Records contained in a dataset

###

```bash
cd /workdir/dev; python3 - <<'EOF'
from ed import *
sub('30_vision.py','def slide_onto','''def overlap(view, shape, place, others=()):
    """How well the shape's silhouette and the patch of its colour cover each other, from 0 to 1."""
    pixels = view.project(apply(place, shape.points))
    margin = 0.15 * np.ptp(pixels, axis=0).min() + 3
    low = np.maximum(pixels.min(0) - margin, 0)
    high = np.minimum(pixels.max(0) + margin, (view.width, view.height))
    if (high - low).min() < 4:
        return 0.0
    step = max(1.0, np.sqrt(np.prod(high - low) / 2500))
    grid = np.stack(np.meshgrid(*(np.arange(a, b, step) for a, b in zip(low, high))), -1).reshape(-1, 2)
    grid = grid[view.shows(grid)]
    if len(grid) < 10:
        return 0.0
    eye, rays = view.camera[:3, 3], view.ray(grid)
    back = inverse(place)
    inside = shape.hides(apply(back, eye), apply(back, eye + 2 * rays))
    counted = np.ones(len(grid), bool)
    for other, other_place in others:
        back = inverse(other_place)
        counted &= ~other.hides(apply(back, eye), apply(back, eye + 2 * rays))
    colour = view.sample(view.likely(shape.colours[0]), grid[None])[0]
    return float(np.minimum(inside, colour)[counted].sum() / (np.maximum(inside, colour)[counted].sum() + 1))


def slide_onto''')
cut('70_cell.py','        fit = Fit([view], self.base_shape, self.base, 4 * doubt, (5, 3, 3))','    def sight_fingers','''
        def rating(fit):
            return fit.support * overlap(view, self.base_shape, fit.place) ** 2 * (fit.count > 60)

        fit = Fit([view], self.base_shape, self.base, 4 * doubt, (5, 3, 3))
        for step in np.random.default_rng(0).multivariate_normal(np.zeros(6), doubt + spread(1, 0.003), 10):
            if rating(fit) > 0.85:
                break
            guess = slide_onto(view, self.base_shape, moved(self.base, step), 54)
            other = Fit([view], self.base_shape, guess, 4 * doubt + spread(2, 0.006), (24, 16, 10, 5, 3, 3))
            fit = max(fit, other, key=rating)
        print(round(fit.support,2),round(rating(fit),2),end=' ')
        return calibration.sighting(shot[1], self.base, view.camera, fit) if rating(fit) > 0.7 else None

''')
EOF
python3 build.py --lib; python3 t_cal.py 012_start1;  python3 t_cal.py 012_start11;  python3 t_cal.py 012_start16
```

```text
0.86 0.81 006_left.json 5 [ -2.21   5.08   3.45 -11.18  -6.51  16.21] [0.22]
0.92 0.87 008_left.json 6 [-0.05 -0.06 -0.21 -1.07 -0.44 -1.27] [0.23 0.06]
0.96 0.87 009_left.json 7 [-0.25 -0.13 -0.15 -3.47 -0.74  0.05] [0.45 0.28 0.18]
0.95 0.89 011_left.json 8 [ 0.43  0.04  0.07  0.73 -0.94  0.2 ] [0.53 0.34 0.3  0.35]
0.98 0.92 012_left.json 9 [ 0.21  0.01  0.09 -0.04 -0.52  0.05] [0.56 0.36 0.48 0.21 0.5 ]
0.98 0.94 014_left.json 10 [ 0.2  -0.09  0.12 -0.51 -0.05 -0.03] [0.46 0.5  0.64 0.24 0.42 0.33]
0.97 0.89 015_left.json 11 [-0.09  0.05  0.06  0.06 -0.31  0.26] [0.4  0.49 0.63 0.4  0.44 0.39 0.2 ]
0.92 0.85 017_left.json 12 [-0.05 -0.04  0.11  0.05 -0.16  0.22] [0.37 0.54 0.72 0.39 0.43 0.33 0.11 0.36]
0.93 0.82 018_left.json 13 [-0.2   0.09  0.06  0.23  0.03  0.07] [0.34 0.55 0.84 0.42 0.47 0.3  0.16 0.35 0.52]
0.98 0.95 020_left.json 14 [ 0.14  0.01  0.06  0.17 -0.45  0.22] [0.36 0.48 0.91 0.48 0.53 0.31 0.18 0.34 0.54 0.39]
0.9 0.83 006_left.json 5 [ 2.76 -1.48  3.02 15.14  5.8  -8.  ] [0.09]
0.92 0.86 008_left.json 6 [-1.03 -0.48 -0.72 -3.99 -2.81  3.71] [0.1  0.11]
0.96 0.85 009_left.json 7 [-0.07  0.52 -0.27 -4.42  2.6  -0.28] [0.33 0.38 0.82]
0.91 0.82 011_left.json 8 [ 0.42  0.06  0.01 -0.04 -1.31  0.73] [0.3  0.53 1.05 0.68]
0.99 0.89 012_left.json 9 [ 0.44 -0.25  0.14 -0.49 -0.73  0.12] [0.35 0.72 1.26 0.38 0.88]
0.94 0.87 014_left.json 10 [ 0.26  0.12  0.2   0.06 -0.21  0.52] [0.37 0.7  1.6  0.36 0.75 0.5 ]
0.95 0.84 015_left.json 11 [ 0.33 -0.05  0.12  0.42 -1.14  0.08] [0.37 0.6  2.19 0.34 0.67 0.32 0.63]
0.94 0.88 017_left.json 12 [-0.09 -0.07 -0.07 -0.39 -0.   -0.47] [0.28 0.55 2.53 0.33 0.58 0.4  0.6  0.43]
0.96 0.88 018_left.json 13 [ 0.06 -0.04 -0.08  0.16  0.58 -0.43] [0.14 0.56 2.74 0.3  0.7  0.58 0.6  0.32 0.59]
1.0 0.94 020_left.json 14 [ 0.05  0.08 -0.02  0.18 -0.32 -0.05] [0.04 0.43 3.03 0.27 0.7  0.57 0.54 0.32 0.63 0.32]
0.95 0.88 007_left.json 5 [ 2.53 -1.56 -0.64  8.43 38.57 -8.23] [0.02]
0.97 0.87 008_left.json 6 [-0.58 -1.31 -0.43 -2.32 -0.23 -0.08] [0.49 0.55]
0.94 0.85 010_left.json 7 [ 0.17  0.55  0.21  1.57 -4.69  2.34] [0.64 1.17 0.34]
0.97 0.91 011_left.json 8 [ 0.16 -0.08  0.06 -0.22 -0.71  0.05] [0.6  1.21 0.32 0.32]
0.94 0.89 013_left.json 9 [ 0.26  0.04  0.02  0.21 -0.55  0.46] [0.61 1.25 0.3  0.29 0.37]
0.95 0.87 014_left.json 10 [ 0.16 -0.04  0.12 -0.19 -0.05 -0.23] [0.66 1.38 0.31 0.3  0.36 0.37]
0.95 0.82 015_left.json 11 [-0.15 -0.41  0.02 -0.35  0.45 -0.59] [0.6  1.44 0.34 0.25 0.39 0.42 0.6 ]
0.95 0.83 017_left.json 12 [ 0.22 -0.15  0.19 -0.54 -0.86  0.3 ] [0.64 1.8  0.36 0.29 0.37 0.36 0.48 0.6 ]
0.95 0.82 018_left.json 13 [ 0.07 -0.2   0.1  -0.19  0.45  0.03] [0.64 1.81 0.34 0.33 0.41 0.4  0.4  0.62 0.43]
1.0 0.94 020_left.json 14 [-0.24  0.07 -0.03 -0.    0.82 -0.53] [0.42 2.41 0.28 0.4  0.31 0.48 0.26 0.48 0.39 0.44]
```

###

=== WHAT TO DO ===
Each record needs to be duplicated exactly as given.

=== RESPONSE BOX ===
```bash
cd /workdir/dev; python3 - <<'EOF'
from ed import *
sub('30_vision.py','def slide_onto','''def overlap(view, shape, place, others=()):
    """How well the shape's silhouette and the patch of its colour cover each other, from 0 to 1."""
    pixels = view.project(apply(place, shape.points))
    margin = 0.15 * np.ptp(pixels, axis=0).min() + 3
    low = np.maximum(pixels.min(0) - margin, 0)
    high = np.minimum(pixels.max(0) + margin, (view.width, view.height))
    if (high - low).min() < 4:
        return 0.0
    step = max(1.0, np.sqrt(np.prod(high - low) / 2500))
    grid = np.stack(np.meshgrid(*(np.arange(a, b, step) for a, b in zip(low, high))), -1).reshape(-1, 2)
    grid = grid[view.shows(grid)]
    if len(grid) < 10:
        return 0.0
    eye, rays = view.camera[:3, 3], view.ray(grid)
    back = inverse(place)
    inside = shape.hides(apply(back, eye), apply(back, eye + 2 * rays))
    counted = np.ones(len(grid), bool)
    for other, other_place in others:
        back = inverse(other_place)
        counted &= ~other.hides(apply(back, eye), apply(back, eye + 2 * rays))
    colour = view.sample(view.likely(shape.colours[0]), grid[None])[0]
    return float(np.minimum(inside, colour)[counted].sum() / (np.maximum(inside, colour)[counted].sum() + 1))


def slide_onto''')
cut('70_cell.py','        fit = Fit([view], self.base_shape, self.base, 4 * doubt, (5, 3, 3))','    def sight_fingers','''
        def rating(fit):
            return fit.support * overlap(view, self.base_shape, fit.place) ** 2 * (fit.count > 60)

        fit = Fit([view], self.base_shape, self.base, 4 * doubt, (5, 3, 3))
        for step in np.random.default_rng(0).multivariate_normal(np.zeros(6), doubt + spread(1, 0.003), 10):
            if rating(fit) > 0.85:
                break
            guess = slide_onto(view, self.base_shape, moved(self.base, step), 54)
            other = Fit([view], self.base_shape, guess, 4 * doubt + spread(2, 0.006), (24, 16, 10, 5, 3, 3))
            fit = max(fit, other, key=rating)
        print(round(fit.support,2),round(rating(fit),2),end=' ')
        return calibration.sighting(shot[1], self.base, view.camera, fit) if rating(fit) > 0.7 else None

''')
EOF
python3 build.py --lib; python3 t_cal.py 012_start1;  python3 t_cal.py 012_start11;  python3 t_cal.py 012_start16
```

```text
0.86 0.81 006_left.json 5 [ -2.21   5.08   3.45 -11.18  -6.51  16.21] [0.22]
0.92 0.87 008_left.json 6 [-0.05 -0.06 -0.21 -1.07 -0.44 -1.27] [0.23 0.06]
0.96 0.87 009_left.json 7 [-0.25 -0.13 -0.15 -3.47 -0.74  0.05] [0.45 0.28 0.18]
0.95 0.89 011_left.json 8 [ 0.43  0.04  0.07  0.73 -0.94  0.2 ] [0.53 0.34 0.3  0.35]
0.98 0.92 012_left.json 9 [ 0.21  0.01  0.09 -0.04 -0.52  0.05] [0.56 0.36 0.48 0.21 0.5 ]
0.98 0.94 014_left.json 10 [ 0.2  -0.09  0.12 -0.51 -0.05 -0.03] [0.46 0.5  0.64 0.24 0.42 0.33]
0.97 0.89 015_left.json 11 [-0.09  0.05  0.06  0.06 -0.31  0.26] [0.4  0.49 0.63 0.4  0.44 0.39 0.2 ]
0.92 0.85 017_left.json 12 [-0.05 -0.04  0.11  0.05 -0.16  0.22] [0.37 0.54 0.72 0.39 0.43 0.33 0.11 0.36]
0.93 0.82 018_left.json 13 [-0.2   0.09  0.06  0.23  0.03  0.07] [0.34 0.55 0.84 0.42 0.47 0.3  0.16 0.35 0.52]
0.98 0.95 020_left.json 14 [ 0.14  0.01  0.06  0.17 -0.45  0.22] [0.36 0.48 0.91 0.48 0.53 0.31 0.18 0.34 0.54 0.39]
0.9 0.83 006_left.json 5 [ 2.76 -1.48  3.02 15.14  5.8  -8.  ] [0.09]
0.92 0.86 008_left.json 6 [-1.03 -0.48 -0.72 -3.99 -2.81  3.71] [0.1  0.11]
0.96 0.85 009_left.json 7 [-0.07  0.52 -0.27 -4.42  2.6  -0.28] [0.33 0.38 0.82]
0.91 0.82 011_left.json 8 [ 0.42  0.06  0.01 -0.04 -1.31  0.73] [0.3  0.53 1.05 0.68]
0.99 0.89 012_left.json 9 [ 0.44 -0.25  0.14 -0.49 -0.73  0.12] [0.35 0.72 1.26 0.38 0.88]
0.94 0.87 014_left.json 10 [ 0.26  0.12  0.2   0.06 -0.21  0.52] [0.37 0.7  1.6  0.36 0.75 0.5 ]
0.95 0.84 015_left.json 11 [ 0.33 -0.05  0.12  0.42 -1.14  0.08] [0.37 0.6  2.19 0.34 0.67 0.32 0.63]
0.94 0.88 017_left.json 12 [-0.09 -0.07 -0.07 -0.39 -0.   -0.47] [0.28 0.55 2.53 0.33 0.58 0.4  0.6  0.43]
0.96 0.88 018_left.json 13 [ 0.06 -0.04 -0.08  0.16  0.58 -0.43] [0.14 0.56 2.74 0.3  0.7  0.58 0.6  0.32 0.59]
1.0 0.94 020_left.json 14 [ 0.05  0.08 -0.02  0.18 -0.32 -0.05] [0.04 0.43 3.03 0.27 0.7  0.57 0.54 0.32 0.63 0.32]
0.95 0.88 007_left.json 5 [ 2.53 -1.56 -0.64  8.43 38.57 -8.23] [0.02]
0.97 0.87 008_left.json 6 [-0.58 -1.31 -0.43 -2.32 -0.23 -0.08] [0.49 0.55]
0.94 0.85 010_left.json 7 [ 0.17  0.55  0.21  1.57 -4.69  2.34] [0.64 1.17 0.34]
0.97 0.91 011_left.json 8 [ 0.16 -0.08  0.06 -0.22 -0.71  0.05] [0.6  1.21 0.32 0.32]
0.94 0.89 013_left.json 9 [ 0.26  0.04  0.02  0.21 -0.55  0.46] [0.61 1.25 0.3  0.29 0.37]
0.95 0.87 014_left.json 10 [ 0.16 -0.04  0.12 -0.19 -0.05 -0.23] [0.66 1.38 0.31 0.3  0.36 0.37]
0.95 0.82 015_left.json 11 [-0.15 -0.41  0.02 -0.35  0.45 -0.59] [0.6  1.44 0.34 0.25 0.39 0.42 0.6 ]
0.95 0.83 017_left.json 12 [ 0.22 -0.15  0.19 -0.54 -0.86  0.3 ] [0.64 1.8  0.36 0.29 0.37 0.36 0.48 0.6 ]
0.95 0.82 018_left.json 13 [ 0.07 -0.2   0.1  -0.19  0.45  0.03] [0.64 1.81 0.34 0.33 0.41 0.4  0.4  0.62 0.43]
1.0 0.94 020_left.json 14 [-0.24  0.07 -0.03 -0.    0.82 -0.53] [0.42 2.41 0.28 0.4  0.31 0.48 0.26 0.48 0.39 0.44]
```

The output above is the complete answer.